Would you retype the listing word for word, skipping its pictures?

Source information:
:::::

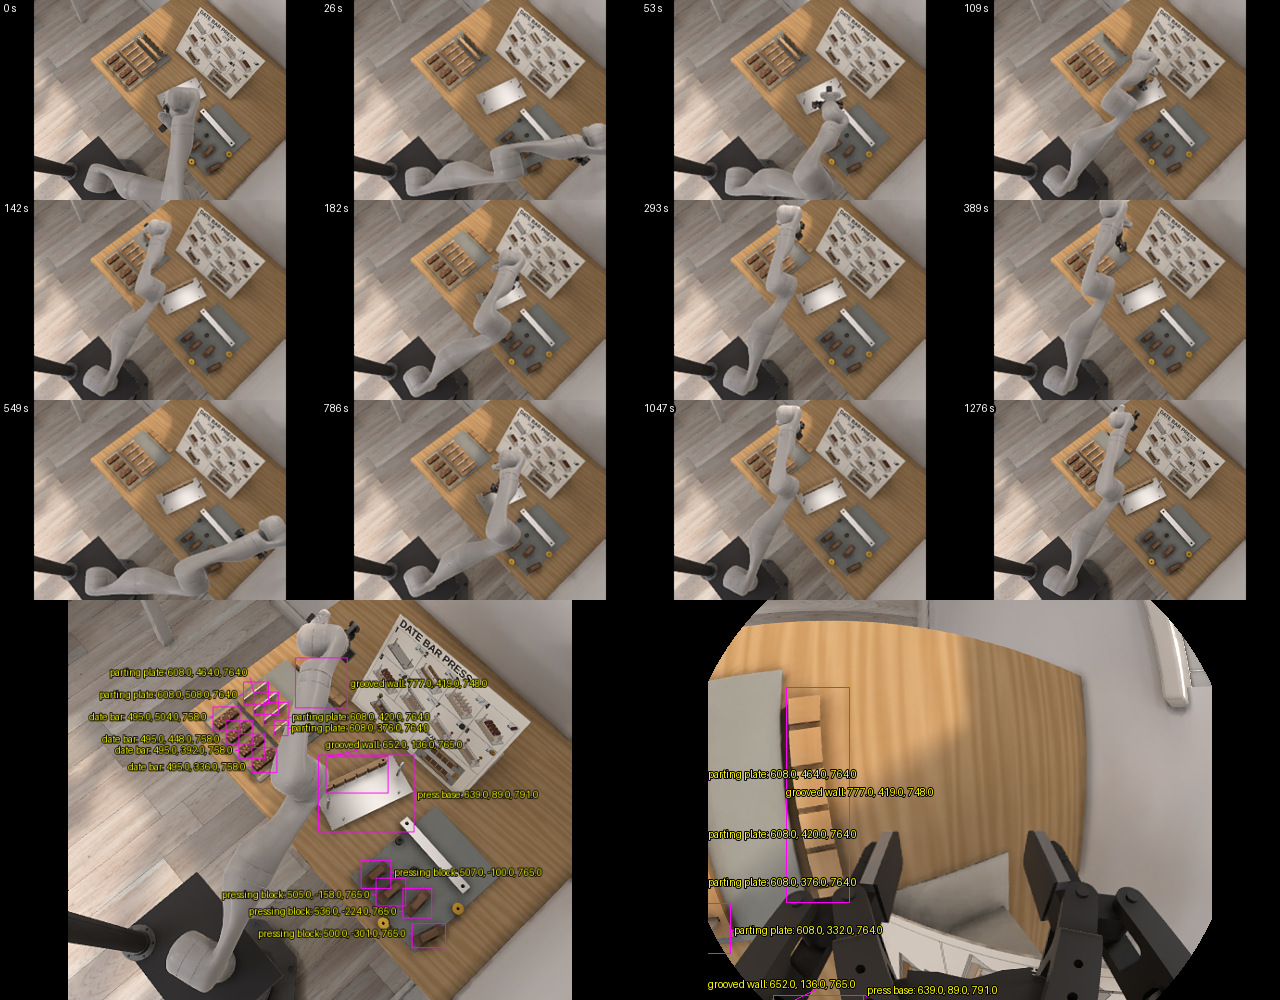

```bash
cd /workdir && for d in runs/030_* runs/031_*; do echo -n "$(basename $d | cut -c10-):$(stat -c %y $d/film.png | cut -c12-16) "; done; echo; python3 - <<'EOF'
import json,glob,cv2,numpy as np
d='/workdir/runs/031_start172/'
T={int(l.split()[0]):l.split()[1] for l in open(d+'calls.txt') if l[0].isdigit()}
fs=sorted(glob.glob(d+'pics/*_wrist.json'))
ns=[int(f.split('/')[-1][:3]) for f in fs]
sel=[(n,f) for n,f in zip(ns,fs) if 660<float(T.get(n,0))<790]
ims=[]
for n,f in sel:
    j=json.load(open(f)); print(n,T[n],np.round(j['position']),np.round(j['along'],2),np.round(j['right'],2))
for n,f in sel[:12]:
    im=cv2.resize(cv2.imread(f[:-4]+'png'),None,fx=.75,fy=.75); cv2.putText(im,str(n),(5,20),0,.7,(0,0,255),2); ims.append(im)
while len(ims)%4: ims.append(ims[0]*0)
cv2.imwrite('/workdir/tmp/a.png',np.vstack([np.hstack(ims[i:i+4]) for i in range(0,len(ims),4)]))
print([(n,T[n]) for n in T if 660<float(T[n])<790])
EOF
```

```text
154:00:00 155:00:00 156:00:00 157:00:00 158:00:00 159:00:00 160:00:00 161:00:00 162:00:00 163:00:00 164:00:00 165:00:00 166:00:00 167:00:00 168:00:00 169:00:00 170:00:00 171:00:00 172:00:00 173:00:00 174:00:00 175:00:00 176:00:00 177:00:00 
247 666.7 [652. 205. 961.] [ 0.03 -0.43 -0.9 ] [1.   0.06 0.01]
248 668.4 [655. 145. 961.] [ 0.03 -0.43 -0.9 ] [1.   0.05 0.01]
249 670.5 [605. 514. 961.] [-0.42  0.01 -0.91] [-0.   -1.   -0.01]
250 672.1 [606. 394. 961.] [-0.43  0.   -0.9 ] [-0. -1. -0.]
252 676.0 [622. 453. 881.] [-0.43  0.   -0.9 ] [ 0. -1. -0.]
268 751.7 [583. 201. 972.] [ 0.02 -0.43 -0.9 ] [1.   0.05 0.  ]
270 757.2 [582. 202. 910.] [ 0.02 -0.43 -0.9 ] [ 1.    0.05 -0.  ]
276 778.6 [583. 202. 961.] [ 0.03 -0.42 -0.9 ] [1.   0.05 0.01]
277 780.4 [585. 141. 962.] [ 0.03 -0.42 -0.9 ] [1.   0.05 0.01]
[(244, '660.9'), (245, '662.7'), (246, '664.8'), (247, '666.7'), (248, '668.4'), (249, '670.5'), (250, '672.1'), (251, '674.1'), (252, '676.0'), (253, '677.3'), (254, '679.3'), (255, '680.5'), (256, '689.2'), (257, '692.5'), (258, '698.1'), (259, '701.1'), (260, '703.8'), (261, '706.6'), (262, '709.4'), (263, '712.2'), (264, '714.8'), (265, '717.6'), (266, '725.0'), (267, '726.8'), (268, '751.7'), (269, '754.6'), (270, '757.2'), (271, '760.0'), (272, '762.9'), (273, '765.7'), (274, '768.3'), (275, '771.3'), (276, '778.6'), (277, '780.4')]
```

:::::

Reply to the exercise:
```bash
cd /workdir && for d in runs/030_* runs/031_*; do echo -n "$(basename $d | cut -c10-):$(stat -c %y $d/film.png | cut -c12-16) "; done; echo; python3 - <<'EOF'
import json,glob,cv2,numpy as np
d='/workdir/runs/031_start172/'
T={int(l.split()[0]):l.split()[1] for l in open(d+'calls.txt') if l[0].isdigit()}
fs=sorted(glob.glob(d+'pics/*_wrist.json'))
ns=[int(f.split('/')[-1][:3]) for f in fs]
sel=[(n,f) for n,f in zip(ns,fs) if 660<float(T.get(n,0))<790]
ims=[]
for n,f in sel:
    j=json.load(open(f)); print(n,T[n],np.round(j['position']),np.round(j['along'],2),np.round(j['right'],2))
for n,f in sel[:12]:
    im=cv2.resize(cv2.imread(f[:-4]+'png'),None,fx=.75,fy=.75); cv2.putText(im,str(n),(5,20),0,.7,(0,0,255),2); ims.append(im)
while len(ims)%4: ims.append(ims[0]*0)
cv2.imwrite('/workdir/tmp/a.png',np.vstack([np.hstack(ims[i:i+4]) for i in range(0,len(ims),4)]))
print([(n,T[n]) for n in T if 660<float(T[n])<790])
EOF
```

```text
154:00:00 155:00:00 156:00:00 157:00:00 158:00:00 159:00:00 160:00:00 161:00:00 162:00:00 163:00:00 164:00:00 165:00:00 166:00:00 167:00:00 168:00:00 169:00:00 170:00:00 171:00:00 172:00:00 173:00:00 174:00:00 175:00:00 176:00:00 177:00:00 
247 666.7 [652. 205. 961.] [ 0.03 -0.43 -0.9 ] [1.   0.06 0.01]
248 668.4 [655. 145. 961.] [ 0.03 -0.43 -0.9 ] [1.   0.05 0.01]
249 670.5 [605. 514. 961.] [-0.42  0.01 -0.91] [-0.   -1.   -0.01]
250 672.1 [606. 394. 961.] [-0.43  0.   -0.9 ] [-0. -1. -0.]
252 676.0 [622. 453. 881.] [-0.43  0.   -0.9 ] [ 0. -1. -0.]
268 751.7 [583. 201. 972.] [ 0.02 -0.43 -0.9 ] [1.   0.05 0.  ]
270 757.2 [582. 202. 910.] [ 0.02 -0.43 -0.9 ] [ 1.    0.05 -0.  ]
276 778.6 [583. 202. 961.] [ 0.03 -0.42 -0.9 ] [1.   0.05 0.01]
277 780.4 [585. 141. 962.] [ 0.03 -0.42 -0.9 ] [1.   0.05 0.01]
[(244, '660.9'), (245, '662.7'), (246, '664.8'), (247, '666.7'), (248, '668.4'), (249, '670.5'), (250, '672.1'), (251, '674.1'), (252, '676.0'), (253, '677.3'), (254, '679.3'), (255, '680.5'), (256, '689.2'), (257, '692.5'), (258, '698.1'), (259, '701.1'), (260, '703.8'), (261, '706.6'), (262, '709.4'), (263, '712.2'), (264, '714.8'), (265, '717.6'), (266, '725.0'), (267, '726.8'), (268, '751.7'), (269, '754.6'), (270, '757.2'), (271, '760.0'), (272, '762.9'), (273, '765.7'), (274, '768.3'), (275, '771.3'), (276, '778.6'), (277, '780.4')]
```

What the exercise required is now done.